Вообще в этом индустриальном районе Восточной Германии нам только один раз рассказали о том, как человек действительно успешно демонстрировал свою верность партии, т. е. не прикрывал отступление, не участвовал в патрулировании территории завода уже после того, как все кончилось, и не обращался за помощью в советский гарнизон, а устроил встречную демонстрацию. Эту историю рассказал нам старый социал-демократ, один из соучредителей местной организации СЕПГ, от которого уже в 1950 году коммунисты из заводского партийного начальства избавились.

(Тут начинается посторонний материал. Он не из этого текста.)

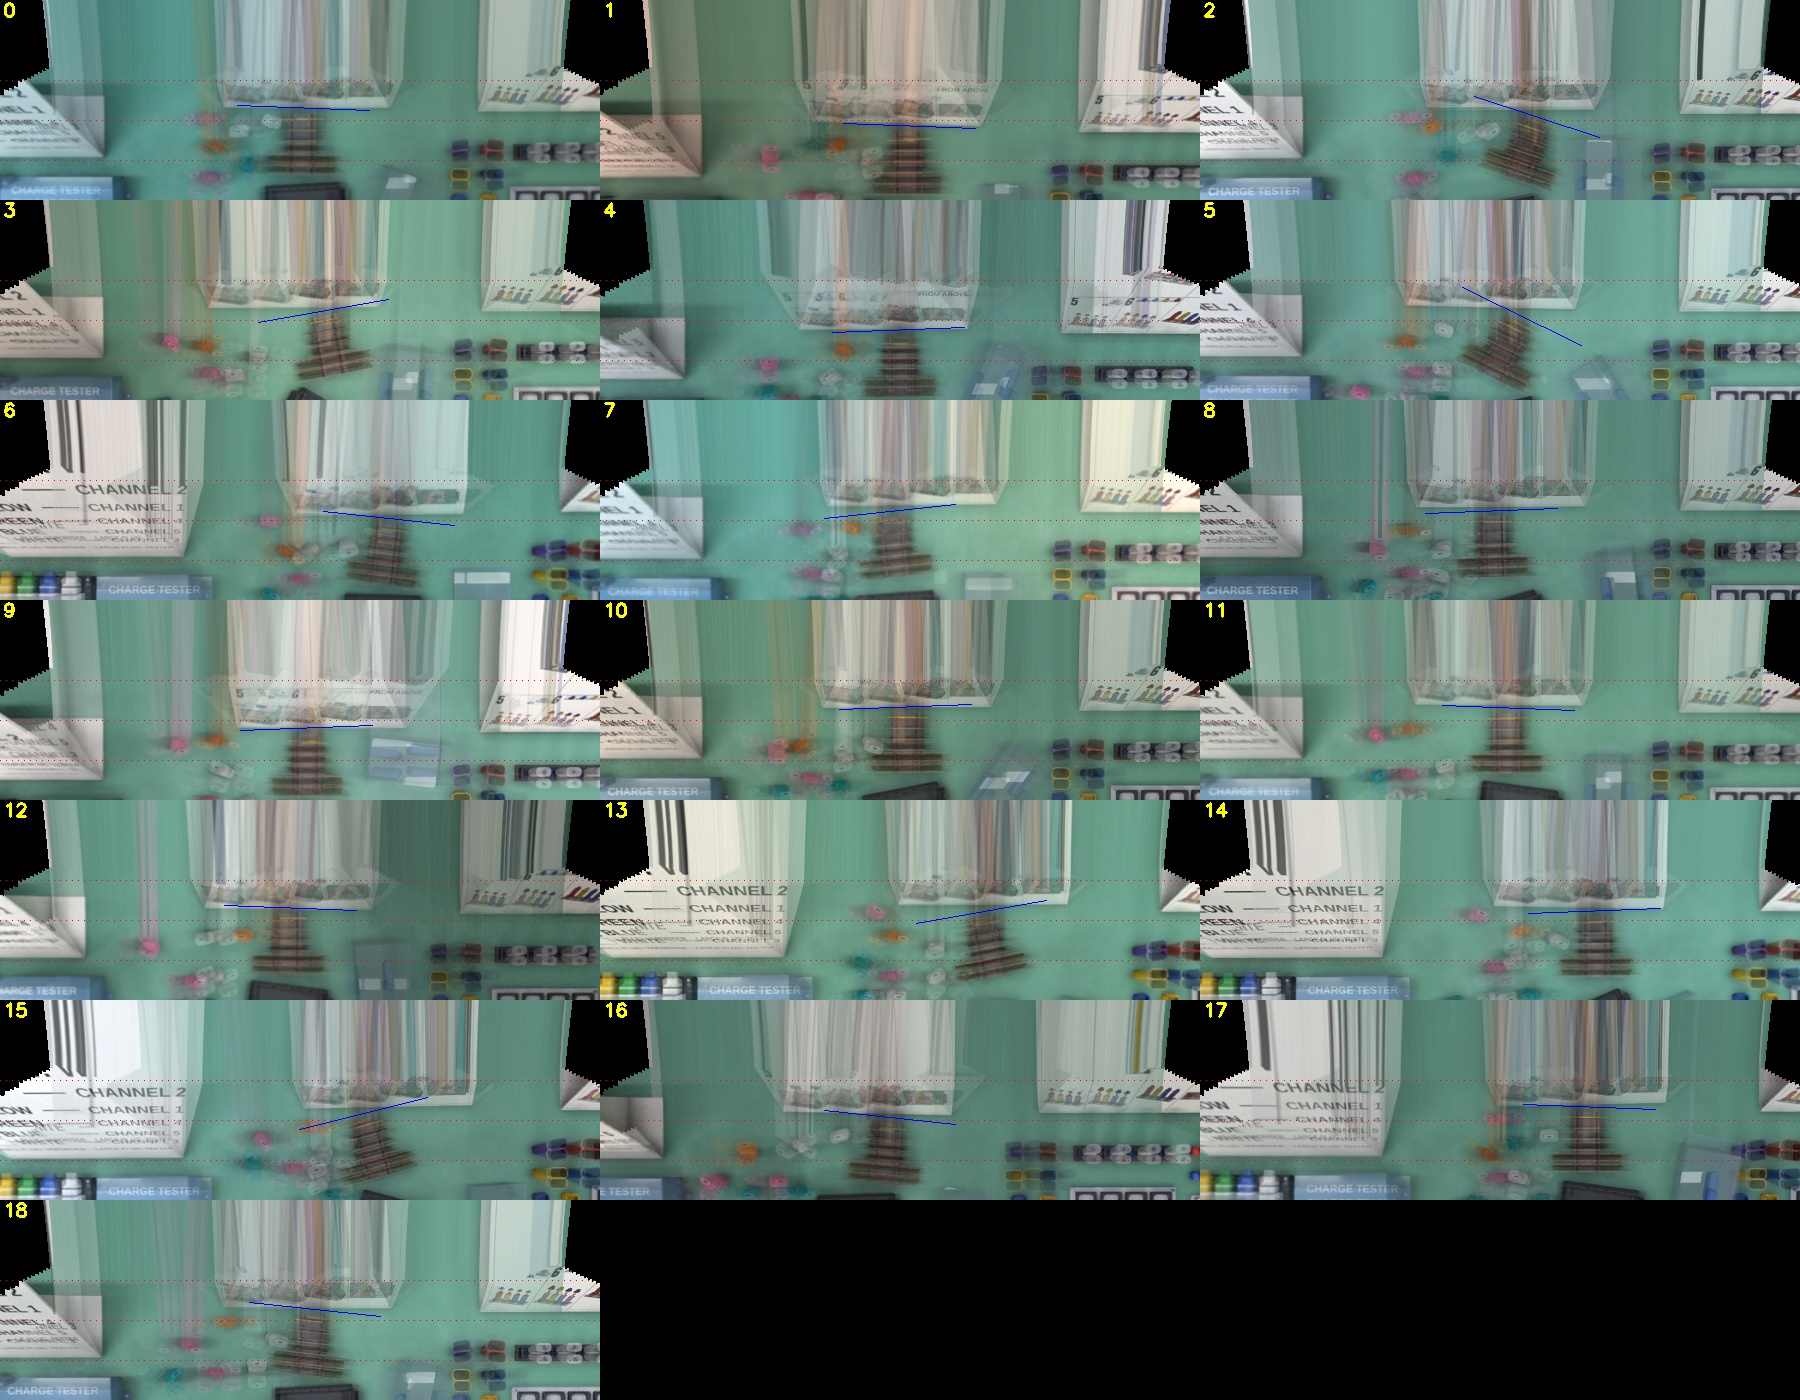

В порядке выходного пособия ему дали место коменданта в здании партийной школы, поэтому его верность партии осталась непоколебленной. Когда демонстрация, возглавляемая одним мастером, бывшим социал-демократом и членом производственного совета, проходила мимо партшколы и демонстранты попытались сорвать висевшие там плакаты, комендант со своими овчаркой и догом вышел на крыльцо и пригрозил спустить собак с поводка. Плакаты остались на месте. Они возвещали о том, что недавно жилой массив при сталелитейном комбинате «Ост» получил название «Сталинштадт».
Такая нонконформистская отвага встречалась редко. Чаще в рассказах звучал мотив страха и удивления. Как правило, респонденты открыто говорили, что рабочие волнения начались совершенно неожиданно, «как гром среди ясного неба». При этом у рассказчиков полностью отсутствовала какая бы то ни было рефлексия по поводу того, почему партийный аппарат дал так себя застать врасплох и почему оказались по разные стороны баррикад рабочие и те, кто якобы были их руководящей и направляющей силой. Некоторые респонденты говорило о «разбушевавшейся толпе», о «буянах», против которых следовало бы разрешить применять оружие. Большинство же говорили о заговоре, причем никогда не называя поименно тех фашистов или западных империалистов, которые стояли за кулисами событий (между тем называемые по имени предводители забастовщиков были, как правило, известными прежде в городе социал-демократами). И наконец, отчужденность от рабочего базиса заложена часто в неуклюжих и самообличительных кодах функционерского языка, например, когда говорится, что «тогда была еще довольно большая часть трудящихся, которые не были политически подкованы и практически оказались сбиты с толку»; другой пример: дочь пекаря, прилежная студентка, в начале 1953 года вступила в партию, чтобы соответствовать критериям для должности редактора заводской газеты; она не понимала, как это рабочие могли подняться против своего государства, и объясняла это нам их необразованностью: «Коммунист – это должен быть очень образованнейший человек, а таких-то у нас ведь еще очень немного, надо честно сказать, потому что это – в перспективе, когда меня уже на свете не будет». Или такой пример: наш собеседник признает, что изменения линии партии часто оказываются необходимы, но добиваться их с помощью забастовок и демонстраций – это «нам чуждо».
Это сказала одна из немногих женщин среди «капитанов индустрии» ГДР, директор большого комбината, дочь рабочего, во время войны учившаяся в нацистском педагогическом вузе. В июне 1953 года она была женой директора местной партийной школы и хотя (или именно потому что) она была на восьмом месяце беременности, 17-го числа ее на служебной машине отправили в Берлин для передачи секретных документов в окруженный толпами демонстрантов Центральный комитет СЕПГ. Но уже на окраине города стало понятно, что на служебной машине проехать не удастся, и ей пришлось, прикрываясь своей беременностью, совершить изнурительный пеший марш, причем шофер, пошедший с нею вместе, постоянно уверял ее, что они уже почти пришли. Понятно, почему ей этот день запомнился как «сплошное мучение», тем более что, как она добавляет, «было жарко, как в пекле».
Берлинская сводка погоды гласит, однако, что в тот день был дождь. Жарко было в другом смысле. Но перевод политических ощущений в метеорологические метафоры («погоды на дворе», «оттепель») имеет в ГДР особую традицию, характеризуя большую политику как сферу в одно и то же время предзаданную и переменчивую, изменить которую человек не может, а должен к ней приспосабливаться. Те, кто приспособились к холодной войне, были не готовы к внезапно наступившей жаре. Такого рода проективные метафоры для обозначения страха и экзистенциальной неуверенности, которые возникли у функционеров при виде вырвавшихся из оков народных масс, встречаются то и дело в их воспоминаниях об этом неожиданном дне.